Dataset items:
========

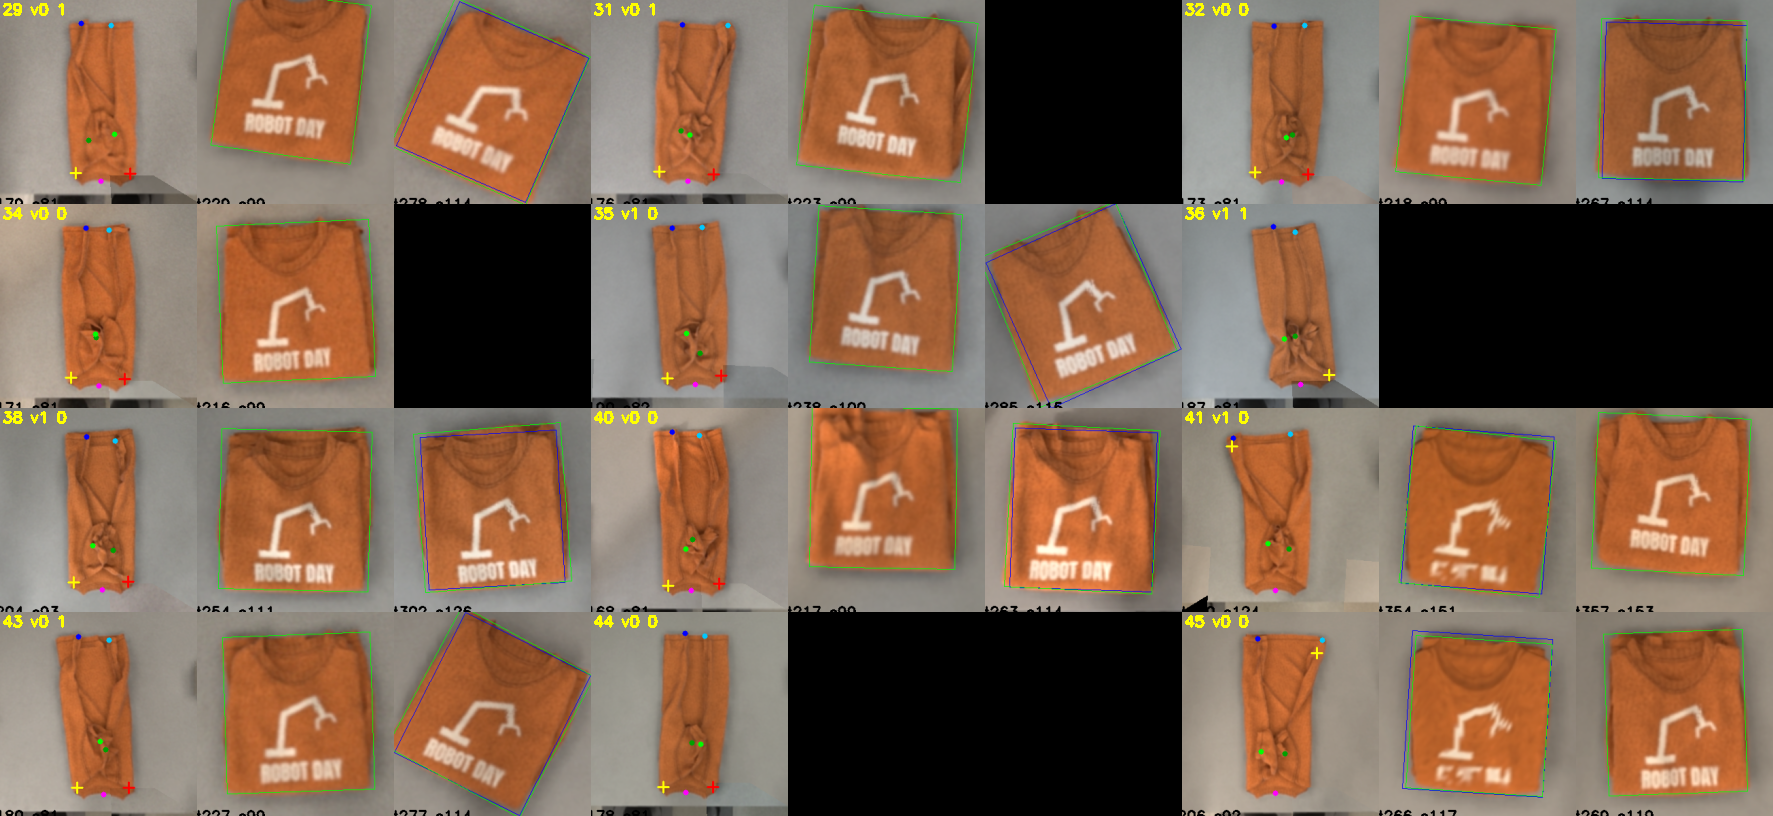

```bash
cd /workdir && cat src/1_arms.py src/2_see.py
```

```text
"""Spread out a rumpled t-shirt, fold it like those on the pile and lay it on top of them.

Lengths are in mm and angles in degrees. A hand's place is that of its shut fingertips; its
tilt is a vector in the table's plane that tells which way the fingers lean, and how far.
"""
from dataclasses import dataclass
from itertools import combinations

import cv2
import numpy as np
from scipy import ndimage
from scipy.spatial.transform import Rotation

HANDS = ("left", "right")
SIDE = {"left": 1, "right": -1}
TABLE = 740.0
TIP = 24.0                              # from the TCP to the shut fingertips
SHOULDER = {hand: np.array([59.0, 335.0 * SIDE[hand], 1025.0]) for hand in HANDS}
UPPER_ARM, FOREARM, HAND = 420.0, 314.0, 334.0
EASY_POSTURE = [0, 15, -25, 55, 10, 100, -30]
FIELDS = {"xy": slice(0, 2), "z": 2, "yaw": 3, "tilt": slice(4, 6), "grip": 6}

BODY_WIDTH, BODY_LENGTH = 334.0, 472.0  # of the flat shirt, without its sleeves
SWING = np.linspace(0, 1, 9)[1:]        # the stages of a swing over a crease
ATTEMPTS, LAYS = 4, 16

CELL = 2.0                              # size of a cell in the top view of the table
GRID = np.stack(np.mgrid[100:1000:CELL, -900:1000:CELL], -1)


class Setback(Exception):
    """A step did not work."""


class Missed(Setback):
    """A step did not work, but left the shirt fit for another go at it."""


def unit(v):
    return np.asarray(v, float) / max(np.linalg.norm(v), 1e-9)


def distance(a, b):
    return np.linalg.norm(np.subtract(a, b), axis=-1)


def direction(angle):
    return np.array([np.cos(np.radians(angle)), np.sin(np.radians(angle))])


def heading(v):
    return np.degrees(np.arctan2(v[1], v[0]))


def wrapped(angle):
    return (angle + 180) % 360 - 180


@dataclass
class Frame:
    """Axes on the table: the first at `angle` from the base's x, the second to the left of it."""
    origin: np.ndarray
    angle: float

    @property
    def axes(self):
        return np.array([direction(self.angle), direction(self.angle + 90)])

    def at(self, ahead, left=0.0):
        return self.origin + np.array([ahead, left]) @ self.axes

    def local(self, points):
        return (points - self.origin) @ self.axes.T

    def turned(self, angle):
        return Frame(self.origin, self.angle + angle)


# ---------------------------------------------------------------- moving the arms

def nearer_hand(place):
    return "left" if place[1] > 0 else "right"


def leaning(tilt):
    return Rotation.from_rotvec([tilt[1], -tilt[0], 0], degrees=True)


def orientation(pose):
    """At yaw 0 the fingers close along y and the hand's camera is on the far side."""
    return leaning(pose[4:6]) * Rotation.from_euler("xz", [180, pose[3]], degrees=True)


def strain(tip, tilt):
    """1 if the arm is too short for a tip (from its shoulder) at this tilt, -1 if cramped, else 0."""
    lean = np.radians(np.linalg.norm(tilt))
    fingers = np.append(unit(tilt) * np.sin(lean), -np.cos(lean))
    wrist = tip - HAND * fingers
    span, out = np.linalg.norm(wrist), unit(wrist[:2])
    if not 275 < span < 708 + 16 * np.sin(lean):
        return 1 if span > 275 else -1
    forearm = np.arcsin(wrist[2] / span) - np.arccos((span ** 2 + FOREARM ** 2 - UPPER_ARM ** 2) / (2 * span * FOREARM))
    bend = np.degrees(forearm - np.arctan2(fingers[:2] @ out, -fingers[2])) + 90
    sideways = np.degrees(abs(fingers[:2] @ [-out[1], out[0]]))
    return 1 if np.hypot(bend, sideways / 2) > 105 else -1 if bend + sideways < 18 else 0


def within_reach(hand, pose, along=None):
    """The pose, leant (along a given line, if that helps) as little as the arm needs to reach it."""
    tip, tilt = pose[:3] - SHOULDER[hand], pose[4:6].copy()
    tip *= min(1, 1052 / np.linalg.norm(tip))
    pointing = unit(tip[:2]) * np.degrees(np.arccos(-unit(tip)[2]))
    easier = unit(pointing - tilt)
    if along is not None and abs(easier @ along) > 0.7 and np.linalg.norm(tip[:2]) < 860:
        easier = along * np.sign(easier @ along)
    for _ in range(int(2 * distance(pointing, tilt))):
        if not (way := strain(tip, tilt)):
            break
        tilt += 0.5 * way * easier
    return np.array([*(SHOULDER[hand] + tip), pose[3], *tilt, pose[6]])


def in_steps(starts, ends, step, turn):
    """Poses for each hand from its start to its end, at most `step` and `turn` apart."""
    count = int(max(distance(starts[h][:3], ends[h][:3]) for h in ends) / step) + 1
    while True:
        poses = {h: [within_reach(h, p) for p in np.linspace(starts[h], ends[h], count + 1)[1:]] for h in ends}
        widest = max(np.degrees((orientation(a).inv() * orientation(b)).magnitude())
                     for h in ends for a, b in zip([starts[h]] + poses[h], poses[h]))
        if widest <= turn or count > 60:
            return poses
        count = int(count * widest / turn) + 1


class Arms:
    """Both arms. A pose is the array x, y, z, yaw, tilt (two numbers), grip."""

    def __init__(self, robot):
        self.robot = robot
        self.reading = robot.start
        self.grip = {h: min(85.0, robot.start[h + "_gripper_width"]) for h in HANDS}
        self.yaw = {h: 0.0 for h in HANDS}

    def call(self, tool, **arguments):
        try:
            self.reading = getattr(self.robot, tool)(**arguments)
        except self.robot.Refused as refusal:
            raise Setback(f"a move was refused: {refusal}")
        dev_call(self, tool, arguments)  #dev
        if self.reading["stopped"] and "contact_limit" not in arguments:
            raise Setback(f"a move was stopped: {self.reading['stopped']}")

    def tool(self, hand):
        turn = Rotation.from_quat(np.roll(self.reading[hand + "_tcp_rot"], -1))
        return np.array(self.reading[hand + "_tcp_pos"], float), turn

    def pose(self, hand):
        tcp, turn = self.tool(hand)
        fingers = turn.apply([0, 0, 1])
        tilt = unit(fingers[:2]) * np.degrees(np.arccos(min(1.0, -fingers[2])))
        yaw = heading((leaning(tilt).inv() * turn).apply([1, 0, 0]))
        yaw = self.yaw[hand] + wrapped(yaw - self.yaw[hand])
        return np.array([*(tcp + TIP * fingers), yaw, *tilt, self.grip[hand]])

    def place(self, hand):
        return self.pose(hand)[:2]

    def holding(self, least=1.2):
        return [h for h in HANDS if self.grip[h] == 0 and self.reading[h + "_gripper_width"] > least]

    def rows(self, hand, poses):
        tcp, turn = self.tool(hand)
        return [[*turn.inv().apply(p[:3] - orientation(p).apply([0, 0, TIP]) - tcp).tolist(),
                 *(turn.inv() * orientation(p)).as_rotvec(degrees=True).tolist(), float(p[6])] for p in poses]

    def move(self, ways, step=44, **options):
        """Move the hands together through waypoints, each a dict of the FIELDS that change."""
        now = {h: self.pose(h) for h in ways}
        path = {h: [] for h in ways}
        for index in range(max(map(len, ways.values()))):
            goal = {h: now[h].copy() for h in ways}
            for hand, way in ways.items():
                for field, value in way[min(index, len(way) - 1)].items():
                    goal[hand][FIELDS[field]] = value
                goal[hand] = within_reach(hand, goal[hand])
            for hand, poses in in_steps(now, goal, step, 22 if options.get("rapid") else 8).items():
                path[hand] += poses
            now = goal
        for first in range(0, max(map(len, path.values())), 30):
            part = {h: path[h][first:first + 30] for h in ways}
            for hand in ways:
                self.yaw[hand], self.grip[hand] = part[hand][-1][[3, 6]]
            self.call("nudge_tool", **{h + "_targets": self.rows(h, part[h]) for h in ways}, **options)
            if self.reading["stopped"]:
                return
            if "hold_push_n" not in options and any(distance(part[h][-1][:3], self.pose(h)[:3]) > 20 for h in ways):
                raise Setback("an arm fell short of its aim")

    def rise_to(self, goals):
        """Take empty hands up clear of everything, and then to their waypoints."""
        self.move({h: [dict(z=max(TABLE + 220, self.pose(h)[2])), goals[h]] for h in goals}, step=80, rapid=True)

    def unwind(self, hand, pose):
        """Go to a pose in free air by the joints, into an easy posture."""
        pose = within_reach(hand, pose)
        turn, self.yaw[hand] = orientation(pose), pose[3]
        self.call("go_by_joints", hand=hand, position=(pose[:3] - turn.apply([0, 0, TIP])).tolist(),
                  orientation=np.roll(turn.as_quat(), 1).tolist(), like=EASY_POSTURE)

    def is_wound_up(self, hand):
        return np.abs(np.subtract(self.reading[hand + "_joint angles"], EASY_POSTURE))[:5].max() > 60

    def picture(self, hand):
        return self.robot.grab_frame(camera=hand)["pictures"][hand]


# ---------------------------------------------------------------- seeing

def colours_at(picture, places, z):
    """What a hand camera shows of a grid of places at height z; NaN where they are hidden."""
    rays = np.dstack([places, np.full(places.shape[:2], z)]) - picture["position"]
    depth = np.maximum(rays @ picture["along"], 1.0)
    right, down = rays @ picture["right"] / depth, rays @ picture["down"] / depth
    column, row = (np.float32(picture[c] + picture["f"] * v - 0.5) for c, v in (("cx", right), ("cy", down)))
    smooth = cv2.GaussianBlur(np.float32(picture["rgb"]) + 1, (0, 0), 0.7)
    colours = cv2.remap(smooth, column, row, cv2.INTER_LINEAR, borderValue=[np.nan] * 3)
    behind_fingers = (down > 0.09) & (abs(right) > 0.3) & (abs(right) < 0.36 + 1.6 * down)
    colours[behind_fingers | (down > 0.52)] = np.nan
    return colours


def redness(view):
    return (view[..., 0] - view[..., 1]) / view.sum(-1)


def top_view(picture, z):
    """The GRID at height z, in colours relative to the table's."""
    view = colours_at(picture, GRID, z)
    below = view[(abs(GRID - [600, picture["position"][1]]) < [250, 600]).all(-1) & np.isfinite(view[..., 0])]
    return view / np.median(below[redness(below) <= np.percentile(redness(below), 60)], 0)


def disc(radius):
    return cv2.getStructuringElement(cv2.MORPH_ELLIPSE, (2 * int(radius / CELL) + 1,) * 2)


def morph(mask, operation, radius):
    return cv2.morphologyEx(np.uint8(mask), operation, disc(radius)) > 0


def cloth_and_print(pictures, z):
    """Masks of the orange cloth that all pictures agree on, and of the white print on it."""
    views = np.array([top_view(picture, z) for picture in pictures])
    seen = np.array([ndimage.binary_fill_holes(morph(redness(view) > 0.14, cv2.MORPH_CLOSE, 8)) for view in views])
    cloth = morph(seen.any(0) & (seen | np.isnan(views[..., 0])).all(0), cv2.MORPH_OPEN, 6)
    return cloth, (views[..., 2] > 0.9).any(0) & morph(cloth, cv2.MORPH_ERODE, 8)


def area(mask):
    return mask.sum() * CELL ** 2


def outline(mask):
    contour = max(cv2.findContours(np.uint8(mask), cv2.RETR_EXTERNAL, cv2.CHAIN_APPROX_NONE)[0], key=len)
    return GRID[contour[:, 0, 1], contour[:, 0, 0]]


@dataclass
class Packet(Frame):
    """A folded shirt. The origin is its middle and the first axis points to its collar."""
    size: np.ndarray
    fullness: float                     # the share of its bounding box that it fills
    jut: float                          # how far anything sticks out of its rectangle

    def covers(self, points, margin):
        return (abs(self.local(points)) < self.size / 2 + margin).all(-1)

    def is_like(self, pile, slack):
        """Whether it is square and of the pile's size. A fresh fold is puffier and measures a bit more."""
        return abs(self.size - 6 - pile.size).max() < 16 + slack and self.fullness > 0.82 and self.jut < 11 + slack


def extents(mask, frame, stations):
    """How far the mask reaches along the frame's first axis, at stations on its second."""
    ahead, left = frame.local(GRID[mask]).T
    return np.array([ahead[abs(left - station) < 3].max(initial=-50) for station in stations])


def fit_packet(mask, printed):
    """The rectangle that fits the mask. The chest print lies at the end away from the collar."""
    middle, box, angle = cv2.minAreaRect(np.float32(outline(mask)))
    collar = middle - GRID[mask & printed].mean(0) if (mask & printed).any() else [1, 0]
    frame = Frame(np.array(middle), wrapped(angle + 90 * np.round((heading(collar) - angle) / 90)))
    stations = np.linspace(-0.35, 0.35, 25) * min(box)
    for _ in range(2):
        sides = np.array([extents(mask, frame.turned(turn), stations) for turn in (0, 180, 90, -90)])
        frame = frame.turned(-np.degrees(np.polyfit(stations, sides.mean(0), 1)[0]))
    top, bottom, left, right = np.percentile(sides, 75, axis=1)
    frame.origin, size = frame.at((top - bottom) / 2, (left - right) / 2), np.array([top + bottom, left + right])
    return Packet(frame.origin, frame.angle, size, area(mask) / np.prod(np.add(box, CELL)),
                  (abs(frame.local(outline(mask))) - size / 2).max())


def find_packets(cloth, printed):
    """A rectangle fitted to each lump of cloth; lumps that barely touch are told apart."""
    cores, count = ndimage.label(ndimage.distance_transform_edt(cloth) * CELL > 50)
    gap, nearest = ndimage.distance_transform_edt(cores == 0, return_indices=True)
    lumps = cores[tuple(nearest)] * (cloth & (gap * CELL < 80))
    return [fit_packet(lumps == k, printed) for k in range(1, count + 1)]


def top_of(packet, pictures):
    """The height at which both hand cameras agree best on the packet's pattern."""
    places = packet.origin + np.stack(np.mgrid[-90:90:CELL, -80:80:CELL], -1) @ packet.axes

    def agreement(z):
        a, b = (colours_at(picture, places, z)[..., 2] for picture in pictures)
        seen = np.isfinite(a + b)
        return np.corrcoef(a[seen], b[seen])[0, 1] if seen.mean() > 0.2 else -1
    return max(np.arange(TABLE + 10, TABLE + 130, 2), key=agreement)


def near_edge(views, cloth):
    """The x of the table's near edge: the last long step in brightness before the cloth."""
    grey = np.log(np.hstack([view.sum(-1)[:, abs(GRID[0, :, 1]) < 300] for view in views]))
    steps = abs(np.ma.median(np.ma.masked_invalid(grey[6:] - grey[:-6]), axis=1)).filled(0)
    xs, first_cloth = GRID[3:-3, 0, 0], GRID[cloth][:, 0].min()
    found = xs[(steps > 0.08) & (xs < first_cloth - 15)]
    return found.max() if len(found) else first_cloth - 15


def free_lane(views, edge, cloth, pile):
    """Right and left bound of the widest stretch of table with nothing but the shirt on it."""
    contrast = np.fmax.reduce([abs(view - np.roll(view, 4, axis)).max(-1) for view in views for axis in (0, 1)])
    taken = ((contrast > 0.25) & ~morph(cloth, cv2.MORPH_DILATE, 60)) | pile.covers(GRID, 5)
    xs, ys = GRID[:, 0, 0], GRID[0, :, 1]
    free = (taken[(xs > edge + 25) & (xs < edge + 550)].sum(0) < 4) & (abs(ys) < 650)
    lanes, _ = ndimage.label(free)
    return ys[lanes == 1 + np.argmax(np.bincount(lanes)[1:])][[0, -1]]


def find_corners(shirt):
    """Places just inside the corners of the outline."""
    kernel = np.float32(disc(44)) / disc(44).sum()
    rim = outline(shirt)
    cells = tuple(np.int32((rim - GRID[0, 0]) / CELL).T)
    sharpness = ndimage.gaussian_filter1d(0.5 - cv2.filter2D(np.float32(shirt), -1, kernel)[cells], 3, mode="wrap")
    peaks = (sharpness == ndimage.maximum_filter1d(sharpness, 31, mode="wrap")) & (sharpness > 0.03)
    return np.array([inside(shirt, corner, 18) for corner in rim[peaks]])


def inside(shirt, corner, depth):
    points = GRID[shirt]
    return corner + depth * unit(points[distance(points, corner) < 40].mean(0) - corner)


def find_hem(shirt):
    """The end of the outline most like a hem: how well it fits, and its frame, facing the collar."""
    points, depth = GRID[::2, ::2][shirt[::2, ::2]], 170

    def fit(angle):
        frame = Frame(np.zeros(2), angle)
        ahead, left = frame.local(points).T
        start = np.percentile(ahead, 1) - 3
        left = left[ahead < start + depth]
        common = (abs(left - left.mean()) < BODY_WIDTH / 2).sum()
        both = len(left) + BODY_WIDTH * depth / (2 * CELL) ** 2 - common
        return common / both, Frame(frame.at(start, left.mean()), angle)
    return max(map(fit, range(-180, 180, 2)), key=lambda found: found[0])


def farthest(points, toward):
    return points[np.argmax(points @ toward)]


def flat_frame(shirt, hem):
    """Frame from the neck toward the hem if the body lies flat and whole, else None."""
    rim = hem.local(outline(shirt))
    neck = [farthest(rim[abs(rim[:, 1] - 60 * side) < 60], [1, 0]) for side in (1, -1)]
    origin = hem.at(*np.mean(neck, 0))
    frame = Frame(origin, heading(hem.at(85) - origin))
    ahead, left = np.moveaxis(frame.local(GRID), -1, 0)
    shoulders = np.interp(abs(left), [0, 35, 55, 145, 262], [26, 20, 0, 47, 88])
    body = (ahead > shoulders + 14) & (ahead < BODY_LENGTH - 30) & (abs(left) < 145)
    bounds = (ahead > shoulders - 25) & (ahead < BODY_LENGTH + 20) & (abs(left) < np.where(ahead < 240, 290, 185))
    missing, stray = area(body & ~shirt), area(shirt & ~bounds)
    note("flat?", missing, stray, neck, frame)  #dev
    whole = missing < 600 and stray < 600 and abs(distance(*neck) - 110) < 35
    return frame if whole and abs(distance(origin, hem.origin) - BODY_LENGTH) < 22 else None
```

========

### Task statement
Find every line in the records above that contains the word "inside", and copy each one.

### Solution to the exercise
    """Places just inside the corners of the outline."""
    return np.array([inside(shirt, corner, 18) for corner in rim[peaks]])
def inside(shirt, corner, depth):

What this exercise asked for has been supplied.